We apply our method to two datasets to evaluate its efficacy: (1) INSIGHT and (2) Human Connectome Project (HCP) Young Adults. These two datasets represent two different types of subjects. The INSIGHT dataset is a collection of fMRI scans of active-duty airmen, while the HCP dataset consists of fMRI scans of young adults. Our current results suggest that we can do better than the competing nuisance artifact removal in yielding a denoised scan that leads to better prediction on tasks involving mapping connectivity to cognitive function. We also find that our method yields an improvement in the quality control metric QC-FC (Quality Control-Functional Connectivity) of fMRI. This provides evidence that our method is indeed removing more nuisance artifacts than the state-of-the-art, moving the community closer to capturing activity in the brain with more accuracy and precision.
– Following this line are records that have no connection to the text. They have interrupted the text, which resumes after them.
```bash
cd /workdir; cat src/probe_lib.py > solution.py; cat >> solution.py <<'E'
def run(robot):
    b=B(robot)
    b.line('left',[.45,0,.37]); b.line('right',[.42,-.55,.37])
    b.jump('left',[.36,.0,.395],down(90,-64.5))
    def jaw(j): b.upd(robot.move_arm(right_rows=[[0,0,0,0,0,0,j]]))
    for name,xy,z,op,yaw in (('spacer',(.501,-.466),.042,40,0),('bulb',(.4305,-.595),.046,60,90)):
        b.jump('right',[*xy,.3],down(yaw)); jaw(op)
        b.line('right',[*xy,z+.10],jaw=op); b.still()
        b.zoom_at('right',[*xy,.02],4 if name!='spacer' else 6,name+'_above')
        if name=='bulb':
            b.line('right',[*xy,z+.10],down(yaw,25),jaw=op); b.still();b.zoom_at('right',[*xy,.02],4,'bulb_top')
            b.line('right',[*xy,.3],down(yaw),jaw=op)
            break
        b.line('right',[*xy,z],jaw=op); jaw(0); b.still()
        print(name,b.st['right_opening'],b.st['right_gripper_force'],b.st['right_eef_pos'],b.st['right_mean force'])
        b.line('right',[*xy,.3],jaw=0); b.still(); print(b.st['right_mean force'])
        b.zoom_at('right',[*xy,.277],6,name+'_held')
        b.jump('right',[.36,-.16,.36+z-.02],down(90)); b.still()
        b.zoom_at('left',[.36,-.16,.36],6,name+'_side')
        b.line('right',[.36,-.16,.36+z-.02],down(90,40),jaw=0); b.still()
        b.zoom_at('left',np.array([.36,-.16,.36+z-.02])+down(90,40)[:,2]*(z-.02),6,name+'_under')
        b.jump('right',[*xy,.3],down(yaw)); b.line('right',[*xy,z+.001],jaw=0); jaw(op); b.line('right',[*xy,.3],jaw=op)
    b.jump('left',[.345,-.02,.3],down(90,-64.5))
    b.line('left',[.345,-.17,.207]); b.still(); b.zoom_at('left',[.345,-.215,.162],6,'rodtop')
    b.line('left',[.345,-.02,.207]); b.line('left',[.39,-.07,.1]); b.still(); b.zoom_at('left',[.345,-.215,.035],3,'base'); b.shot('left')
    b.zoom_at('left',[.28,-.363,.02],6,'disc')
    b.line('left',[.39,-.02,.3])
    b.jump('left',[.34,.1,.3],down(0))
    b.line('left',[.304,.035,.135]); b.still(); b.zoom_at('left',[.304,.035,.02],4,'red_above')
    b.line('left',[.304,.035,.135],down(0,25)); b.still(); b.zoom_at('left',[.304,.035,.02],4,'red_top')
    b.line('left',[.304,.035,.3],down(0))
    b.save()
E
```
Reflections on the Traineeship

The past year of experiences through the Miniature Brain Machinery (MBM) program has helped me improve and hone my skills in presenting my work to various audiences. I have had the opportunity to present my work to a range of audiences ranging from middle school students to faculty working in related areas. The opportunity to practice presenting the same information in a multitude of ways, tailored to the audience, has been invaluable.

Overall, I have improved not only my research and Neuroscience background knowledge in the last year, but also my scientific communication skills, which is a vital component of doing science for the social good.